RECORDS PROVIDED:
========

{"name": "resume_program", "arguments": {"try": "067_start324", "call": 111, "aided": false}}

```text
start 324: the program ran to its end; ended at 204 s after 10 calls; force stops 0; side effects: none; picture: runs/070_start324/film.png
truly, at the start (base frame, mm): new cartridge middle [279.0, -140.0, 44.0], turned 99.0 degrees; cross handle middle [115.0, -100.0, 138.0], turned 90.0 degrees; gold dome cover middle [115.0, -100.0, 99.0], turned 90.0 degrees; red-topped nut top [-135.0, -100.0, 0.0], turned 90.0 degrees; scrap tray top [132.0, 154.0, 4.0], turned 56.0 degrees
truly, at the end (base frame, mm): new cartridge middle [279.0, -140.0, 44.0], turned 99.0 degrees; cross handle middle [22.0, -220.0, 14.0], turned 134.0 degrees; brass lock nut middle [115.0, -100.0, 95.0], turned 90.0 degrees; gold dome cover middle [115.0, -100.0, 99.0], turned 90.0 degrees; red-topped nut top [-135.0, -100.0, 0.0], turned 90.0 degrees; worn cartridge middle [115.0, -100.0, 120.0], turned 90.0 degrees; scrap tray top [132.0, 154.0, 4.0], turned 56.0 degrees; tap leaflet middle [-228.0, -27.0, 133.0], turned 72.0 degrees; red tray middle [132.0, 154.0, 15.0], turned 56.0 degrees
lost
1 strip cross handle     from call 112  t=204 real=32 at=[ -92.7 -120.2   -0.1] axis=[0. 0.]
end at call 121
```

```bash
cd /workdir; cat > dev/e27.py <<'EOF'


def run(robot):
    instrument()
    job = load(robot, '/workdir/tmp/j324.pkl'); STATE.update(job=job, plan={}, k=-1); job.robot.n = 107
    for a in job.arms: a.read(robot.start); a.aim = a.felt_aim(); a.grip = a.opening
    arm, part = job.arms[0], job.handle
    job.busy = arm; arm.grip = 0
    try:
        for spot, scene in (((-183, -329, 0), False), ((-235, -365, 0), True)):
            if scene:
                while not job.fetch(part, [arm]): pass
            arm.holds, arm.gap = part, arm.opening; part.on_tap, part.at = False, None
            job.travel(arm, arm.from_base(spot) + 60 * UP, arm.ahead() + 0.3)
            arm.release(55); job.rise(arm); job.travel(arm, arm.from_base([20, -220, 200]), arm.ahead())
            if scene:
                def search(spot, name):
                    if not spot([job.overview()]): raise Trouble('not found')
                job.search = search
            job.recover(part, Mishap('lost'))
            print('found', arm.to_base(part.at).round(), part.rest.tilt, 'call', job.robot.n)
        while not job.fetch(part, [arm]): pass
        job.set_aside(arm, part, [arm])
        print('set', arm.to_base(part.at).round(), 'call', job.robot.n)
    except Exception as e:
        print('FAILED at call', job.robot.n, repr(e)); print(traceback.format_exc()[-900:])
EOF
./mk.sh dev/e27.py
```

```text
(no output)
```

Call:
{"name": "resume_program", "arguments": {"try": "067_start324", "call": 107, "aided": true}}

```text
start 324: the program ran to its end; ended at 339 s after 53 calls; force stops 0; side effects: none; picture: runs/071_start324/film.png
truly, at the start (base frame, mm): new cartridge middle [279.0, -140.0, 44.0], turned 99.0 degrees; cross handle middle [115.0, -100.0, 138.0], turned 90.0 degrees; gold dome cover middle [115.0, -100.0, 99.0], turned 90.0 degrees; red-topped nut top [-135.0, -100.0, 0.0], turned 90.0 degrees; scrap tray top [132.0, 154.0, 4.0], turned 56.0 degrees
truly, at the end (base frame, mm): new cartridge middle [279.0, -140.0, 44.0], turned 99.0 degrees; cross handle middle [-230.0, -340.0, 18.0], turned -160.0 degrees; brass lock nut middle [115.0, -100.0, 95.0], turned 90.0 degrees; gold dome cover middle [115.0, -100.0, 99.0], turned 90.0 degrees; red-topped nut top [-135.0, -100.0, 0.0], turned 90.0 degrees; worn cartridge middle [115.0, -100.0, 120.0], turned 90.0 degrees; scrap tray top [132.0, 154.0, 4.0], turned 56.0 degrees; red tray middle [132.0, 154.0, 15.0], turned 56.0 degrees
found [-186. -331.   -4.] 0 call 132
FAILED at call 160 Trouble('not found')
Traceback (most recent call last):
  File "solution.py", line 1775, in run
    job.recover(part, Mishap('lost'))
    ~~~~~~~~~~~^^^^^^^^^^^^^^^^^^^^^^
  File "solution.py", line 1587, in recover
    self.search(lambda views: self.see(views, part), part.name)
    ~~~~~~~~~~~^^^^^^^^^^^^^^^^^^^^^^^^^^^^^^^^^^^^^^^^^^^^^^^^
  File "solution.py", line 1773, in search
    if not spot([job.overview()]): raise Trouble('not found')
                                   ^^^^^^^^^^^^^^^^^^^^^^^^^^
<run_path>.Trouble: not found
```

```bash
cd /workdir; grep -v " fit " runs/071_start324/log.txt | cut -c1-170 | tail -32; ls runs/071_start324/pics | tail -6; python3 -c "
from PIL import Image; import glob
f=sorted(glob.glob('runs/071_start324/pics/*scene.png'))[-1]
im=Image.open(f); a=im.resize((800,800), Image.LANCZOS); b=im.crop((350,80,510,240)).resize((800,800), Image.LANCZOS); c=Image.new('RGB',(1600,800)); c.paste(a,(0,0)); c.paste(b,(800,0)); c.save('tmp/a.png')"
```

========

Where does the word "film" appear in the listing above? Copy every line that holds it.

start 324: the program ran to its end; ended at 204 s after 10 calls; force stops 0; side effects: none; picture: runs/070_start324/film.png
start 324: the program ran to its end; ended at 339 s after 53 calls; force stops 0; side effects: none; picture: runs/071_start324/film.png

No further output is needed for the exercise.